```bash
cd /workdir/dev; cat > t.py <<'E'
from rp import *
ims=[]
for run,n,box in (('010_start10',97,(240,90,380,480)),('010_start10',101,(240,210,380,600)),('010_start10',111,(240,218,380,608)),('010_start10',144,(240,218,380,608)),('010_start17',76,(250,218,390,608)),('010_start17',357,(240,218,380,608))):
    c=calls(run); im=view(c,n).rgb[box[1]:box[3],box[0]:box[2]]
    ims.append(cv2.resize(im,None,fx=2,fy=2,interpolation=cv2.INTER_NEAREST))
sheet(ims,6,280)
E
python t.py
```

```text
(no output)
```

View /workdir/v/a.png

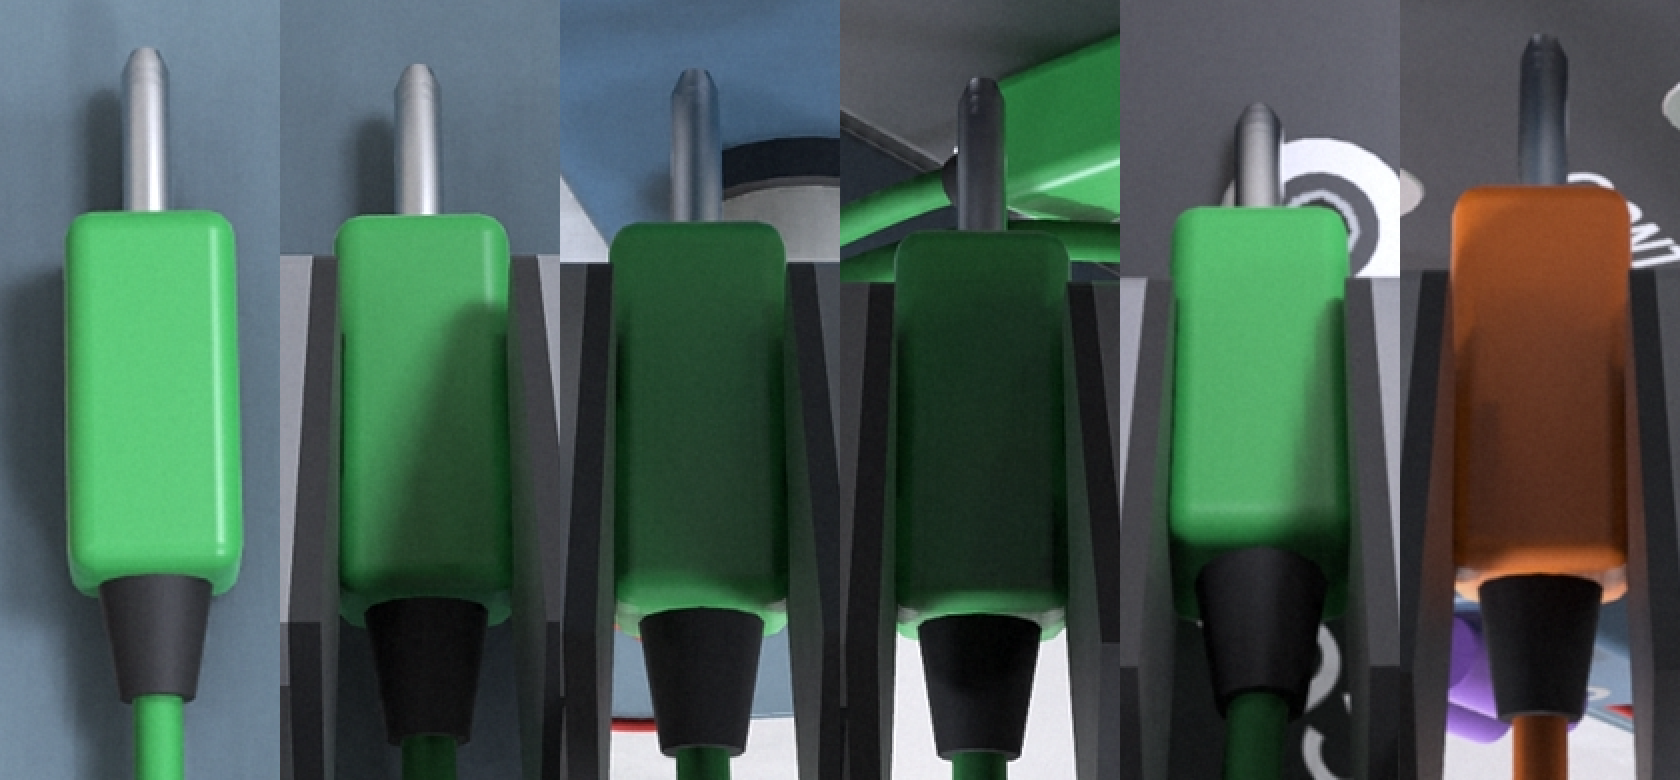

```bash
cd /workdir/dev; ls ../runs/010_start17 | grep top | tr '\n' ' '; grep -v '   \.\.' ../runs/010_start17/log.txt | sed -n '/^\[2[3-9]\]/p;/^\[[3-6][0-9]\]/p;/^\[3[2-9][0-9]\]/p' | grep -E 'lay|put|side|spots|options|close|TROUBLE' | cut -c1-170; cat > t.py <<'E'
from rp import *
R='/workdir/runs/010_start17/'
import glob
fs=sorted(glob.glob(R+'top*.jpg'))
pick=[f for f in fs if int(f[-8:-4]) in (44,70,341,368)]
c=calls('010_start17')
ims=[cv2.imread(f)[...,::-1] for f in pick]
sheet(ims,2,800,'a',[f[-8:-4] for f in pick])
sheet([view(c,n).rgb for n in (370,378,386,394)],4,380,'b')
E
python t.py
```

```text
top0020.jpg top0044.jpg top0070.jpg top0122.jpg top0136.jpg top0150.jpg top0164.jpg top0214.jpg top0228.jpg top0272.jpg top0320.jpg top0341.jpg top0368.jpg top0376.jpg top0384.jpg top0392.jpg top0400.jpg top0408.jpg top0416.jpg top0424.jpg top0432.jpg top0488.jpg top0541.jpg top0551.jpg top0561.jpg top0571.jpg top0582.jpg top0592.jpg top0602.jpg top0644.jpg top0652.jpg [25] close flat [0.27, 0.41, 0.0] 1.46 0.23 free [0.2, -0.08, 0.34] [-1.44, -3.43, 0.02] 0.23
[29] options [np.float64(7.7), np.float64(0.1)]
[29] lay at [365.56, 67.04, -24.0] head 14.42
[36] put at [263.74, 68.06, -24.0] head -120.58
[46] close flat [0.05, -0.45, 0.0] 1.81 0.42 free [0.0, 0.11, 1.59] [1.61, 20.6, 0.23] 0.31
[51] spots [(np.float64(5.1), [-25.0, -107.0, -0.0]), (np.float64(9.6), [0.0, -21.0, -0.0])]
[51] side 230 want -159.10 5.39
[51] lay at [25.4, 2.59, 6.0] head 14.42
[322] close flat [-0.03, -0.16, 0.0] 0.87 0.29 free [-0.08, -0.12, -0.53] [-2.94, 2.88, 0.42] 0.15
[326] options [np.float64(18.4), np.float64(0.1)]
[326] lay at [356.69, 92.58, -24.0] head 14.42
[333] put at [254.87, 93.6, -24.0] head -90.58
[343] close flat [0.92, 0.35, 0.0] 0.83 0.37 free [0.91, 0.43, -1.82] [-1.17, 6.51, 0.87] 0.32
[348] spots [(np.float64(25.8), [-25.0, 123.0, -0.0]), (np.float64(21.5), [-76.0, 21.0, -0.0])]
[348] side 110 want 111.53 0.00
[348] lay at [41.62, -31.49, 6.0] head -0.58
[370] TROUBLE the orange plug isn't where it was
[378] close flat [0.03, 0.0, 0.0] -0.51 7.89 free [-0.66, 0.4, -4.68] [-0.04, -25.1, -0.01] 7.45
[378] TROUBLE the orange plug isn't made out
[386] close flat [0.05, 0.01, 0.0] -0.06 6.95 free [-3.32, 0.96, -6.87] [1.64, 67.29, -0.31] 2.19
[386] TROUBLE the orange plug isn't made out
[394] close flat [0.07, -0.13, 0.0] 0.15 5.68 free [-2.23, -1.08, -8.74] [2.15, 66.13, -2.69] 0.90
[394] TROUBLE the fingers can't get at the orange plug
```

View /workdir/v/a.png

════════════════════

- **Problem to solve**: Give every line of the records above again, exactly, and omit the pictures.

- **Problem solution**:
```bash
cd /workdir/dev; cat > t.py <<'E'
from rp import *
ims=[]
for run,n,box in (('010_start10',97,(240,90,380,480)),('010_start10',101,(240,210,380,600)),('010_start10',111,(240,218,380,608)),('010_start10',144,(240,218,380,608)),('010_start17',76,(250,218,390,608)),('010_start17',357,(240,218,380,608))):
    c=calls(run); im=view(c,n).rgb[box[1]:box[3],box[0]:box[2]]
    ims.append(cv2.resize(im,None,fx=2,fy=2,interpolation=cv2.INTER_NEAREST))
sheet(ims,6,280)
E
python t.py
```

```text
(no output)
```

View /workdir/v/a.png


```bash
cd /workdir/dev; ls ../runs/010_start17 | grep top | tr '\n' ' '; grep -v '   \.\.' ../runs/010_start17/log.txt | sed -n '/^\[2[3-9]\]/p;/^\[[3-6][0-9]\]/p;/^\[3[2-9][0-9]\]/p' | grep -E 'lay|put|side|spots|options|close|TROUBLE' | cut -c1-170; cat > t.py <<'E'
from rp import *
R='/workdir/runs/010_start17/'
import glob
fs=sorted(glob.glob(R+'top*.jpg'))
pick=[f for f in fs if int(f[-8:-4]) in (44,70,341,368)]
c=calls('010_start17')
ims=[cv2.imread(f)[...,::-1] for f in pick]
sheet(ims,2,800,'a',[f[-8:-4] for f in pick])
sheet([view(c,n).rgb for n in (370,378,386,394)],4,380,'b')
E
python t.py
```

```text
top0020.jpg top0044.jpg top0070.jpg top0122.jpg top0136.jpg top0150.jpg top0164.jpg top0214.jpg top0228.jpg top0272.jpg top0320.jpg top0341.jpg top0368.jpg top0376.jpg top0384.jpg top0392.jpg top0400.jpg top0408.jpg top0416.jpg top0424.jpg top0432.jpg top0488.jpg top0541.jpg top0551.jpg top0561.jpg top0571.jpg top0582.jpg top0592.jpg top0602.jpg top0644.jpg top0652.jpg [25] close flat [0.27, 0.41, 0.0] 1.46 0.23 free [0.2, -0.08, 0.34] [-1.44, -3.43, 0.02] 0.23
[29] options [np.float64(7.7), np.float64(0.1)]
[29] lay at [365.56, 67.04, -24.0] head 14.42
[36] put at [263.74, 68.06, -24.0] head -120.58
[46] close flat [0.05, -0.45, 0.0] 1.81 0.42 free [0.0, 0.11, 1.59] [1.61, 20.6, 0.23] 0.31
[51] spots [(np.float64(5.1), [-25.0, -107.0, -0.0]), (np.float64(9.6), [0.0, -21.0, -0.0])]
[51] side 230 want -159.10 5.39
[51] lay at [25.4, 2.59, 6.0] head 14.42
[322] close flat [-0.03, -0.16, 0.0] 0.87 0.29 free [-0.08, -0.12, -0.53] [-2.94, 2.88, 0.42] 0.15
[326] options [np.float64(18.4), np.float64(0.1)]
[326] lay at [356.69, 92.58, -24.0] head 14.42
[333] put at [254.87, 93.6, -24.0] head -90.58
[343] close flat [0.92, 0.35, 0.0] 0.83 0.37 free [0.91, 0.43, -1.82] [-1.17, 6.51, 0.87] 0.32
[348] spots [(np.float64(25.8), [-25.0, 123.0, -0.0]), (np.float64(21.5), [-76.0, 21.0, -0.0])]
[348] side 110 want 111.53 0.00
[348] lay at [41.62, -31.49, 6.0] head -0.58
[370] TROUBLE the orange plug isn't where it was
[378] close flat [0.03, 0.0, 0.0] -0.51 7.89 free [-0.66, 0.4, -4.68] [-0.04, -25.1, -0.01] 7.45
[378] TROUBLE the orange plug isn't made out
[386] close flat [0.05, 0.01, 0.0] -0.06 6.95 free [-3.32, 0.96, -6.87] [1.64, 67.29, -0.31] 2.19
[386] TROUBLE the orange plug isn't made out
[394] close flat [0.07, -0.13, 0.0] 0.15 5.68 free [-2.23, -1.08, -8.74] [2.15, 66.13, -2.69] 0.90
[394] TROUBLE the fingers can't get at the orange plug
```

View /workdir/v/a.png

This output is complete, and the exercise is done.